= List of Judicial Fellows of the International Court of Justice =

"Judicial Fellow" is a Fellowship of the International Court of Justice (ICJ) in The Hague awarded to only "a few of the most outstanding legal scholars worldwide" and is widely regarded as "the most competitive and coveted fellowship in international law."

The Court generally selects approximately 15 participants each year from a pool of "the world's most promising law students." The Court seeks candidates of diverse nationalities and places particular emphasis on academic excellence and a demonstrated interest in public international law. Candidates must also have an excellent written and oral command of at least one of the Court's two official languages, English and French; a working knowledge of the other language is considered an asset. The Court does not accept applications from individuals; candidates must instead be nominated by their respective academic institutions, which select the candidate or candidates they wish to put forward for the Court's consideration.
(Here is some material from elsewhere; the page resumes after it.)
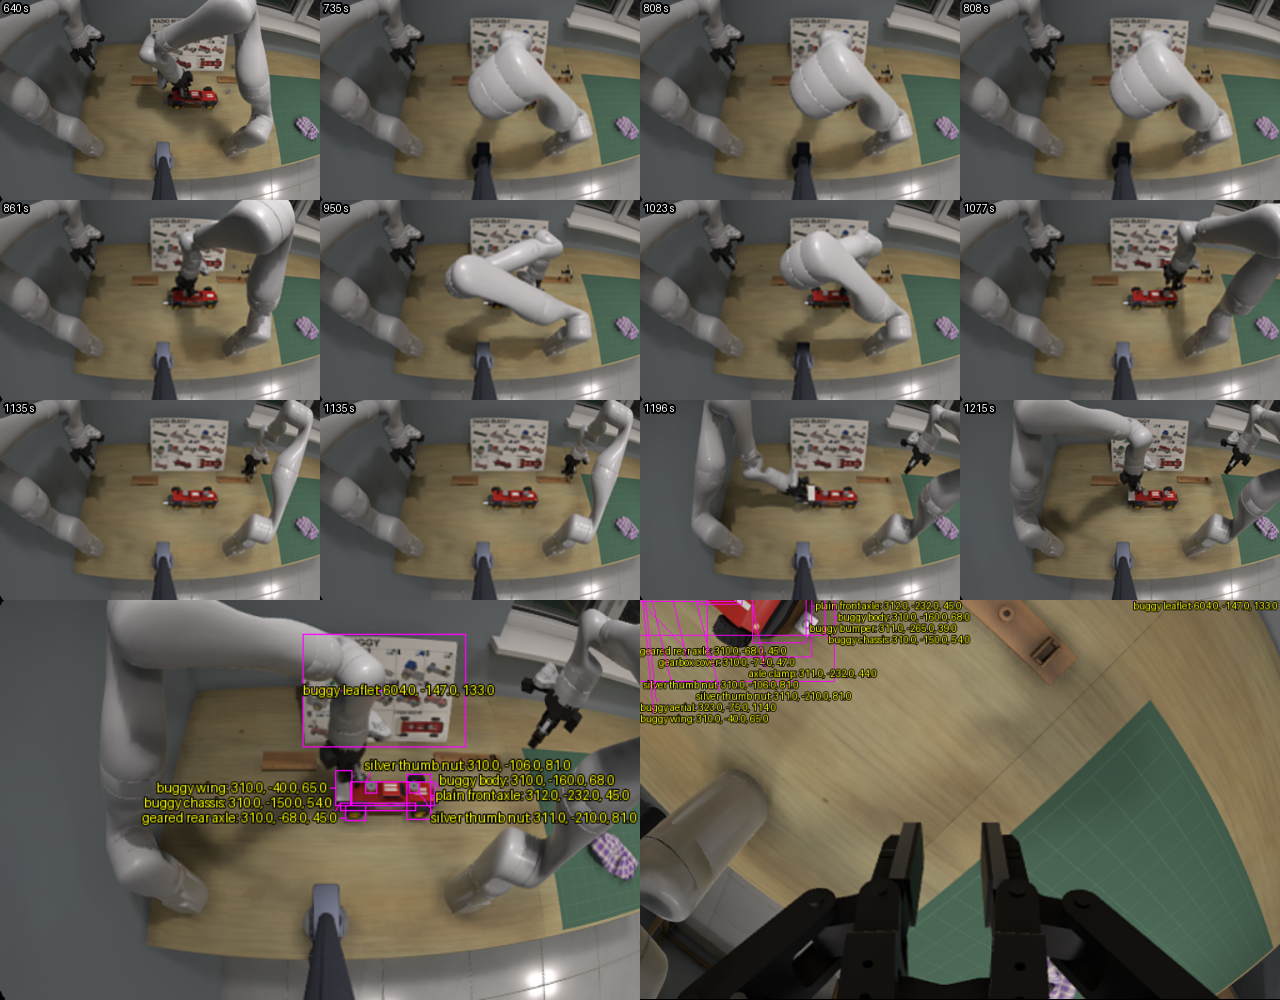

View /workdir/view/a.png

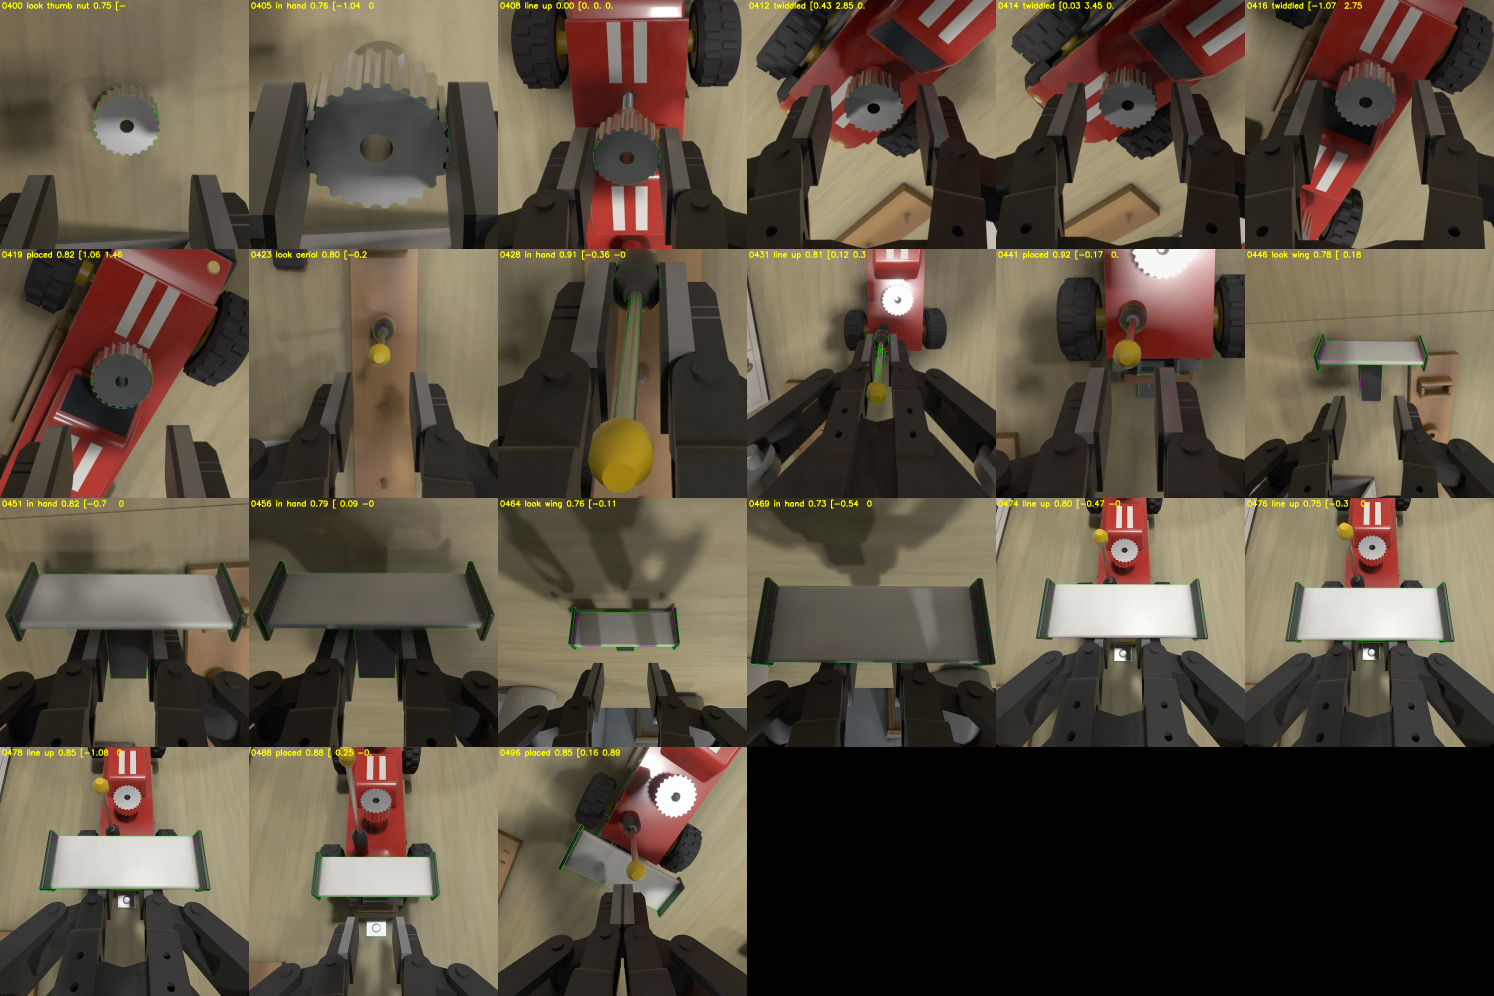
Like other law clerks in various domestic and international courts and tribunals, ICJ Judicial Fellows serve on a full-time basis between ten and twelve months, and are each selected by an individual Judge of the Court. Their duties may include conducting legal research, drafting memorandums on questions of law or fact relating to cases pending before the Court, attending hearings and sittings, and performing other duties assigned by their respective judges.

The programme's participants have subsequently pursued careers in international law, academia, human rights, and international organizations. Notable alumni include international human rights lawyer Amal Clooney, United Nations Special Rapporteur on the independence of judges and lawyers Margaret Satterthwaite, and University of Cambridge Professor Sandesh Sivakumaran. In 2026, on the occasion of its 80th anniversary, the Court established the Alumni Association of the Judicial Fellows Programme.

The list of Judicial Fellows is organized by fellowship year. It includes the names of fellows, their nationality, and their nominating institution. The list provides a record of participants in the programme since its establishment and facilitate identification of former Judicial Fellows who have subsequently held prominent positions in international law, international organizations, academia, and related fields.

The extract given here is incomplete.